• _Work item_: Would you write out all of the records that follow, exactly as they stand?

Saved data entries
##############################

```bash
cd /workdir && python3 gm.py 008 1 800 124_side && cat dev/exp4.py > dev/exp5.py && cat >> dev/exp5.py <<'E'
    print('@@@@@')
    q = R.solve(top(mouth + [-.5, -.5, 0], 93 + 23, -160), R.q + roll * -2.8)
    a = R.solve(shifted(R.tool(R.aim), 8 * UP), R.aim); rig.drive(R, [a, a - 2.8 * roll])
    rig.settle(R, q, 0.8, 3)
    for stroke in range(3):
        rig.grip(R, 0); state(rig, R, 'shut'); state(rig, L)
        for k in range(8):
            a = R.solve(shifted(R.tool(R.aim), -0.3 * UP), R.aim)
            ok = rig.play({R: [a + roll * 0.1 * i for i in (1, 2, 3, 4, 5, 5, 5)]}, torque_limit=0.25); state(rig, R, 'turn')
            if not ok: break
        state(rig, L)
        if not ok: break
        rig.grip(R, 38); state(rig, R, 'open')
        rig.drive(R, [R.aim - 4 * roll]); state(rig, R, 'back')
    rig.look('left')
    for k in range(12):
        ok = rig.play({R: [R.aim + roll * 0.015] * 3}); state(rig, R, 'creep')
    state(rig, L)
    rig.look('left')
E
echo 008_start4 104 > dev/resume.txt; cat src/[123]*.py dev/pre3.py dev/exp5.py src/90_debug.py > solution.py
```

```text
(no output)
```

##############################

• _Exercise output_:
```bash
cd /workdir && python3 gm.py 008 1 800 124_side && cat dev/exp4.py > dev/exp5.py && cat >> dev/exp5.py <<'E'
    print('@@@@@')
    q = R.solve(top(mouth + [-.5, -.5, 0], 93 + 23, -160), R.q + roll * -2.8)
    a = R.solve(shifted(R.tool(R.aim), 8 * UP), R.aim); rig.drive(R, [a, a - 2.8 * roll])
    rig.settle(R, q, 0.8, 3)
    for stroke in range(3):
        rig.grip(R, 0); state(rig, R, 'shut'); state(rig, L)
        for k in range(8):
            a = R.solve(shifted(R.tool(R.aim), -0.3 * UP), R.aim)
            ok = rig.play({R: [a + roll * 0.1 * i for i in (1, 2, 3, 4, 5, 5, 5)]}, torque_limit=0.25); state(rig, R, 'turn')
            if not ok: break
        state(rig, L)
        if not ok: break
        rig.grip(R, 38); state(rig, R, 'open')
        rig.drive(R, [R.aim - 4 * roll]); state(rig, R, 'back')
    rig.look('left')
    for k in range(12):
        ok = rig.play({R: [R.aim + roll * 0.015] * 3}); state(rig, R, 'creep')
    state(rig, L)
    rig.look('left')
E
echo 008_start4 104 > dev/resume.txt; cat src/[123]*.py dev/pre3.py dev/exp5.py src/90_debug.py > solution.py
```

```text
(no output)
```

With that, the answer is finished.